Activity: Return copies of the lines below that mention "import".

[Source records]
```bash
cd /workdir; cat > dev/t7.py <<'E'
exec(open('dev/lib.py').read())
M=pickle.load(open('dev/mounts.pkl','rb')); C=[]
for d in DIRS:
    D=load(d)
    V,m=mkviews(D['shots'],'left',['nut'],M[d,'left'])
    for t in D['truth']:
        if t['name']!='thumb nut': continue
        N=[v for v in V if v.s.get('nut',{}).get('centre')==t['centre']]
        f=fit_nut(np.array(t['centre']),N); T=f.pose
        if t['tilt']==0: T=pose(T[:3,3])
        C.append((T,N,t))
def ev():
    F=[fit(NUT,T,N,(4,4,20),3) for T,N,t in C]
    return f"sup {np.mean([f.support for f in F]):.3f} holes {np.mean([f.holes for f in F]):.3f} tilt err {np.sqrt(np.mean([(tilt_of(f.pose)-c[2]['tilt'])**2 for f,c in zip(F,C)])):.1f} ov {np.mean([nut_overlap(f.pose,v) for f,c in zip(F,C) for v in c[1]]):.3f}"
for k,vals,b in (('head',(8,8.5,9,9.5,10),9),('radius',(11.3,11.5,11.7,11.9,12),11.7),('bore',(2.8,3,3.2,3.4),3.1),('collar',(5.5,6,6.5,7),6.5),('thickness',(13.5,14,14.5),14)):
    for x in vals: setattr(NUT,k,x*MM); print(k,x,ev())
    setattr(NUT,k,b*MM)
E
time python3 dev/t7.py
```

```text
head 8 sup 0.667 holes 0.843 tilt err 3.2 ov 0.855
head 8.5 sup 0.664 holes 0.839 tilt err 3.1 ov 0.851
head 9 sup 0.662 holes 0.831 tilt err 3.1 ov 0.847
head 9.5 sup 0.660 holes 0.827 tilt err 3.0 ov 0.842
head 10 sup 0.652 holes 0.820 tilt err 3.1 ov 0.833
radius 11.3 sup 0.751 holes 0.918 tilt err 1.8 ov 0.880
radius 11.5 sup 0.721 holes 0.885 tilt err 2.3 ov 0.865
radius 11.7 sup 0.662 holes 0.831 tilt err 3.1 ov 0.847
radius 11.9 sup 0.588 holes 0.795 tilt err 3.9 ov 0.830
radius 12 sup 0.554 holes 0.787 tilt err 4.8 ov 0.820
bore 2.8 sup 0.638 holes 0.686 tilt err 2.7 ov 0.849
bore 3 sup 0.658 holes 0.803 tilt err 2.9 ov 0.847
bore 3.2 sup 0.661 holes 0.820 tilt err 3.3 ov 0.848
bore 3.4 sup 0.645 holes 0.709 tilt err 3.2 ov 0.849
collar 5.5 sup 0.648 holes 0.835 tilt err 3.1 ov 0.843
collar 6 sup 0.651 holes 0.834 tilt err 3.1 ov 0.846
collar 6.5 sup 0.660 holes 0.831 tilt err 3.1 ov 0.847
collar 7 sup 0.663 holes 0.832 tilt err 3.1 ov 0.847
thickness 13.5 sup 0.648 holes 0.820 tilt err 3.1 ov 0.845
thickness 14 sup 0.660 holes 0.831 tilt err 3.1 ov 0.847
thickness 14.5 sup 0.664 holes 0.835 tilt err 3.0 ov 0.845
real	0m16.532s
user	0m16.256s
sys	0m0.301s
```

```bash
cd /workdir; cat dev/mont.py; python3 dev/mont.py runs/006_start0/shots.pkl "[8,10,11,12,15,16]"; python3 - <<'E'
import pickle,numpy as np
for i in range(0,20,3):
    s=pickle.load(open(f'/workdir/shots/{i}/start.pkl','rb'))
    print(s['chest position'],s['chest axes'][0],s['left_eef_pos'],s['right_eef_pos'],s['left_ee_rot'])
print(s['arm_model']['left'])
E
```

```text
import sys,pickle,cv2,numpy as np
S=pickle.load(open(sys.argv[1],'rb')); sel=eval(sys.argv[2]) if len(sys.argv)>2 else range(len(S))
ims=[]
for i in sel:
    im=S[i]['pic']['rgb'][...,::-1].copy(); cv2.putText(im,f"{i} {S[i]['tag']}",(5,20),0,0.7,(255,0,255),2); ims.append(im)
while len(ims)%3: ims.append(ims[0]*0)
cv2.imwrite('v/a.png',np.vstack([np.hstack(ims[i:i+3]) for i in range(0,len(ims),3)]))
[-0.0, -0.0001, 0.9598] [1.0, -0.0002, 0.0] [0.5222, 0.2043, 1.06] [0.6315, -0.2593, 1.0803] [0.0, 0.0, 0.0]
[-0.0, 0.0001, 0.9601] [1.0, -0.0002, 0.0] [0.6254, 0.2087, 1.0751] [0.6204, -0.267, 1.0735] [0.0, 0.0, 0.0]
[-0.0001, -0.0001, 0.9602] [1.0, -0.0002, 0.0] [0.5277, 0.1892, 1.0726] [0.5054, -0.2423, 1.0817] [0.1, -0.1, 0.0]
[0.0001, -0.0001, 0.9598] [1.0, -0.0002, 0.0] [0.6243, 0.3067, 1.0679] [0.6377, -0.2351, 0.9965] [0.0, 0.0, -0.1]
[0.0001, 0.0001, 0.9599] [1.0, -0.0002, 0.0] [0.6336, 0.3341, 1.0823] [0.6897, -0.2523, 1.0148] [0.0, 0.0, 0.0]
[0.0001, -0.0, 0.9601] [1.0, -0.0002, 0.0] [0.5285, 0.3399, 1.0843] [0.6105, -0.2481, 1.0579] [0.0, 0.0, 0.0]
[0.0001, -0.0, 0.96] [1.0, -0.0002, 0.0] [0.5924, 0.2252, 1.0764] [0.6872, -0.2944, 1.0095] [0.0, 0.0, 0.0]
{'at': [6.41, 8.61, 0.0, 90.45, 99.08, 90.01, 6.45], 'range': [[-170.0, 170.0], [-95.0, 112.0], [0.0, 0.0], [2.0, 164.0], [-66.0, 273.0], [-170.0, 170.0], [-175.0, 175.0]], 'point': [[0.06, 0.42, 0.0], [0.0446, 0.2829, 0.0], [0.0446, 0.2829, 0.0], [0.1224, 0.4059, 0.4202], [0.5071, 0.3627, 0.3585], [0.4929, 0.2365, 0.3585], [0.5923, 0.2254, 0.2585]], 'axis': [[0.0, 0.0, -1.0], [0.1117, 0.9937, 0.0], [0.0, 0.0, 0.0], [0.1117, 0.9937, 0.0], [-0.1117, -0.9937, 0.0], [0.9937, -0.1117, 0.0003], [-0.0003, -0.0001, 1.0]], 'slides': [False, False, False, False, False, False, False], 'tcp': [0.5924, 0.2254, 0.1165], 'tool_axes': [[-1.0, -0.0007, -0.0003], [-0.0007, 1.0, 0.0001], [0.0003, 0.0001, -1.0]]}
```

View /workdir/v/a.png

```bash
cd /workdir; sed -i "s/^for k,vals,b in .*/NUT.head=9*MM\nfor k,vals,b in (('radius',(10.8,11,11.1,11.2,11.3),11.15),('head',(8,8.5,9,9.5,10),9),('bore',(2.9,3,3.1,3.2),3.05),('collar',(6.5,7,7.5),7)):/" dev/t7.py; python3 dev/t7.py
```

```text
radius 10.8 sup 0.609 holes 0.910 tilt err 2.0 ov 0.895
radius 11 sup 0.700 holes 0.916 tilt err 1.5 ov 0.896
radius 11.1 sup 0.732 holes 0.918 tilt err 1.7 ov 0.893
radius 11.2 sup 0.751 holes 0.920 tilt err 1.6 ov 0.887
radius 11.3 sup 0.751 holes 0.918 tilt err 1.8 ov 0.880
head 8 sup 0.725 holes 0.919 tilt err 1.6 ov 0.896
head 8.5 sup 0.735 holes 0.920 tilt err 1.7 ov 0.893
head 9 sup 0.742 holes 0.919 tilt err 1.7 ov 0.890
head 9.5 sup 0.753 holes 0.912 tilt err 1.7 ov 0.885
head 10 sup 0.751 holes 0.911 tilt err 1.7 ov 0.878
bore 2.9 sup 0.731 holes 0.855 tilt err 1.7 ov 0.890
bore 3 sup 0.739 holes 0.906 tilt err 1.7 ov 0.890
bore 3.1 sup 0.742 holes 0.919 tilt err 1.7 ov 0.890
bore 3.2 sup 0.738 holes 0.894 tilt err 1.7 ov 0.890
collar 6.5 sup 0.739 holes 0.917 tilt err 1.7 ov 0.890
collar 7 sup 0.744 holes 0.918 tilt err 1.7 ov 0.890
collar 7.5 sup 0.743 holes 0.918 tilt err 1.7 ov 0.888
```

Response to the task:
import pickle,numpy as np
import sys,pickle,cv2,numpy as np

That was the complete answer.